In Caracas Souki and his wife, Susana, owned record shops, having discovered, in the 1980s, a public interested in English music that couldn’t get what it wanted: “And here we discovered that there was also a public that wasn’t happy, but in the opposite direction, one that was hungry for literature in Spanish, and that’s why we import books from Spain, Mexico, Colombia, and, until not long ago, from Argentina. So all these people can have access to what they want.” After going to the Liber Book Fair in Madrid and reaching agreements with the biggest publishing houses, they realized they could compete with Amazon, which doesn’t enforce as aggressive a pricing policy in the United States as the one driving its sales in English, because it does business through third parties. “Amazon is the bogeyman, then,” smiles Souki, pointing to wooden shelves bathed in green light, “but we have succeeded in ensuring that 80 percent of our titles are offered at a lower price than those from the name we cannot name.”

Seventy percent of Miami’s population speaks or understands Spanish. The Miami Book Fair organizes almost two hundred events a year with Spanish-American authors. But the market is very influenced by social and cultural pressure from the Anglo-Saxon world and Altamira has been struggling for two years to persuade Miami’s inhabitants, accustomed to clock-watching their daily lives and buying on the internet, to come to the Miracle Mile and spend an afternoon among books.

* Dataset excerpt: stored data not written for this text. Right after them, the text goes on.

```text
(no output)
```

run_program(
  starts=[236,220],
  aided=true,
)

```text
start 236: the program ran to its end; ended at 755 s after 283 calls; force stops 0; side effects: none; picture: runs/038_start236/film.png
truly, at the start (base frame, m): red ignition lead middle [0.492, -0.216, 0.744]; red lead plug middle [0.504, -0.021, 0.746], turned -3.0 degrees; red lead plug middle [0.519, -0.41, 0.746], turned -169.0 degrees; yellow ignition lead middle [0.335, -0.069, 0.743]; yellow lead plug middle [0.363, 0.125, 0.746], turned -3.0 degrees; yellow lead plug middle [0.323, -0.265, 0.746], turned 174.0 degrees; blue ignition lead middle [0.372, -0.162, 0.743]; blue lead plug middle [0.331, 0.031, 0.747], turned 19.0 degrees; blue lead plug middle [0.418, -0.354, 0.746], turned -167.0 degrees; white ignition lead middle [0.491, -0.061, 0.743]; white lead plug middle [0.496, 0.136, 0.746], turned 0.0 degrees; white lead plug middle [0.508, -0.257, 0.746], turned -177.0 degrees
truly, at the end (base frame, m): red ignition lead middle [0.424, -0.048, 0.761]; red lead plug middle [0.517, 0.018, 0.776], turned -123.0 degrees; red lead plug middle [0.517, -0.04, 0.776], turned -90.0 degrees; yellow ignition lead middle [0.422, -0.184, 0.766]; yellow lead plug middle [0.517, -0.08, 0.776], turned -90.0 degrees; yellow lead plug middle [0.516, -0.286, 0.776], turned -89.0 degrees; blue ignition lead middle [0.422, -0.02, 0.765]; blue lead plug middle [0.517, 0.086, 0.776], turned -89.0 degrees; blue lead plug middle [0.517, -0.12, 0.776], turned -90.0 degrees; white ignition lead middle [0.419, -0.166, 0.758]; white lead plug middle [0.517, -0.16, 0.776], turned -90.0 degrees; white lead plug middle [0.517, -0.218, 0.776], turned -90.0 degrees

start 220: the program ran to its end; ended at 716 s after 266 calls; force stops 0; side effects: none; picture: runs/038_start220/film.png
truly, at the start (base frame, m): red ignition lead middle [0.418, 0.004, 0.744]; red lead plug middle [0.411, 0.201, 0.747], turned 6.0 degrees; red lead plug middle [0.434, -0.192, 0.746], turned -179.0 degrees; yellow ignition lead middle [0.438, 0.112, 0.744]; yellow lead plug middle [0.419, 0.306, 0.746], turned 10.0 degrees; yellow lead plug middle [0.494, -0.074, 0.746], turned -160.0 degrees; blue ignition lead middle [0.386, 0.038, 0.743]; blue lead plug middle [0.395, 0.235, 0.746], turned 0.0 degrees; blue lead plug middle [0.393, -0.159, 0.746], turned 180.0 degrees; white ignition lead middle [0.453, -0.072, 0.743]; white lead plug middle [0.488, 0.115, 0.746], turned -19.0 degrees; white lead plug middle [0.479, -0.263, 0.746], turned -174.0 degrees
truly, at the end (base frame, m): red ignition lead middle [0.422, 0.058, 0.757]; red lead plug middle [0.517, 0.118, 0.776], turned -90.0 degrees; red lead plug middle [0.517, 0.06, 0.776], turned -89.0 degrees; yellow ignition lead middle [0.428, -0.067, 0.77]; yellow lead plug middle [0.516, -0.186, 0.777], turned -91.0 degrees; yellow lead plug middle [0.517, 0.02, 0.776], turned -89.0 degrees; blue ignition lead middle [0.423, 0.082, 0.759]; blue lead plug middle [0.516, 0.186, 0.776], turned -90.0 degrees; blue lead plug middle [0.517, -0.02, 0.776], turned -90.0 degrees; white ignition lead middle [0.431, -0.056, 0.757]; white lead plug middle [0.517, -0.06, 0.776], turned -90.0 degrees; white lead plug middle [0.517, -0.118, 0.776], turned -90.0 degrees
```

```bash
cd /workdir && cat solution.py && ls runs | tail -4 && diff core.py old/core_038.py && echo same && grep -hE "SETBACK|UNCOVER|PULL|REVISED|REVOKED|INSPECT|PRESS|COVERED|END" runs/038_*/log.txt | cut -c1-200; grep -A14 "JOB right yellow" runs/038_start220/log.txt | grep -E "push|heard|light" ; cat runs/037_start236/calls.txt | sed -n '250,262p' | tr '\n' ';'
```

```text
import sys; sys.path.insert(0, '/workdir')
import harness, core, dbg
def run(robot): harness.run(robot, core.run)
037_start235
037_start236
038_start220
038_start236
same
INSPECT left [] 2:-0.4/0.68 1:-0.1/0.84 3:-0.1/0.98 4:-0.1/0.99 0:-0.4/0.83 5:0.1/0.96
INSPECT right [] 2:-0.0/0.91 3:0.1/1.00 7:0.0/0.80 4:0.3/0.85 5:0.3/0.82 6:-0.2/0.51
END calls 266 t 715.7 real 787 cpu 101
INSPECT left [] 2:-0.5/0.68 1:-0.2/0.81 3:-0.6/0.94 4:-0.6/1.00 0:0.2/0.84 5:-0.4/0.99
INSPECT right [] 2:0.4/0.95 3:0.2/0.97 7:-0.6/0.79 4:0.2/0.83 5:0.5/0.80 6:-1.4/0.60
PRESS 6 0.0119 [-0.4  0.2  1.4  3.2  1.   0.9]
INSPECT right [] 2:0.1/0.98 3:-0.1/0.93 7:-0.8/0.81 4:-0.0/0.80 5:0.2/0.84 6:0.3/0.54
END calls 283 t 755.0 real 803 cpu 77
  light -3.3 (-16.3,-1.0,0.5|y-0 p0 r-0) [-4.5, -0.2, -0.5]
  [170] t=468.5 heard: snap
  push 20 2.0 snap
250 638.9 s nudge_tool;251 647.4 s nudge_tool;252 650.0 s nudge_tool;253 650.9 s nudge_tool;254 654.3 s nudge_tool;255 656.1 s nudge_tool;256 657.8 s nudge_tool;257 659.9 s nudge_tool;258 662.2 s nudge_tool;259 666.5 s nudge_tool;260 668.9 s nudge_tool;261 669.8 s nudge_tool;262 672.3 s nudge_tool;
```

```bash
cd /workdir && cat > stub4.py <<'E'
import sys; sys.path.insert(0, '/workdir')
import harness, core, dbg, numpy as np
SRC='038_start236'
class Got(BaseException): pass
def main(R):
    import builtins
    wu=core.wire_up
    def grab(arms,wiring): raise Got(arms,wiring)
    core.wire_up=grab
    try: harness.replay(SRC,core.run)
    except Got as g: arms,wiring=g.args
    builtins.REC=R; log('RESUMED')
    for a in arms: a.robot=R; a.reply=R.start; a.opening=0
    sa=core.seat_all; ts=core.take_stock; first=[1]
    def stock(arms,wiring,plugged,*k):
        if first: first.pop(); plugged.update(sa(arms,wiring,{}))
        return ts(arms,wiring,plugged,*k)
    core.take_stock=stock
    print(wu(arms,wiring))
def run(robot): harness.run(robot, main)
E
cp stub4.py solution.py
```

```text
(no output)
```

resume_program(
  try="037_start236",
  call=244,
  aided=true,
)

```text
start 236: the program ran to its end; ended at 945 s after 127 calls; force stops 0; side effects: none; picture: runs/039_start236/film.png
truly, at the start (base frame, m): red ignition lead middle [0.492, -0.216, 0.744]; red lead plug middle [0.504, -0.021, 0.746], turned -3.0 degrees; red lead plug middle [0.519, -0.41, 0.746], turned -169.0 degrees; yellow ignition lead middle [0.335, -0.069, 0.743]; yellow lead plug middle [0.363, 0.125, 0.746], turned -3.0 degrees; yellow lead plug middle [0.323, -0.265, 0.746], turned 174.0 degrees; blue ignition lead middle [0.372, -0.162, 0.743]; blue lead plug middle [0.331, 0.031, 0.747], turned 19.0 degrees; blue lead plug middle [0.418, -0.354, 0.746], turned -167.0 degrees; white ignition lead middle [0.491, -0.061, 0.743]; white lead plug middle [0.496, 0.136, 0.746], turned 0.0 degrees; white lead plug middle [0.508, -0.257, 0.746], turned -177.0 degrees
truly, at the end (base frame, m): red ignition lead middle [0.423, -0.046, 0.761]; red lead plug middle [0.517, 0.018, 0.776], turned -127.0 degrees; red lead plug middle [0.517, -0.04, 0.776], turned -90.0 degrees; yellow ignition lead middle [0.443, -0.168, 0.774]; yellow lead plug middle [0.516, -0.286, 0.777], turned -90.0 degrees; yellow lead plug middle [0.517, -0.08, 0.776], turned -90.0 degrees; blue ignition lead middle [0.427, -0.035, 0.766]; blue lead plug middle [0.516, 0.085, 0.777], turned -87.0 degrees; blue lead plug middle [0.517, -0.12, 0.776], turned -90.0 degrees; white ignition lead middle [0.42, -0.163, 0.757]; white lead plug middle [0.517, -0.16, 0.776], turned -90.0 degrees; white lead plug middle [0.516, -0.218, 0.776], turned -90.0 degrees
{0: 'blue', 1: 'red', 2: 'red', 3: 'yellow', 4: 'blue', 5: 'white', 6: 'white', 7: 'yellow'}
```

“So you can get an idea what people’s habits are like, even among Latinos, I can tell you that our best customer calls us every third Monday to give us a list of the books he wants three Mondays later, and sends us a cheque; we don’t know him, he lives four blocks away, but we’ve never seen his face: one day we told him we could deliver the books personally, and he told us not to bother him: he preferred us to post them.”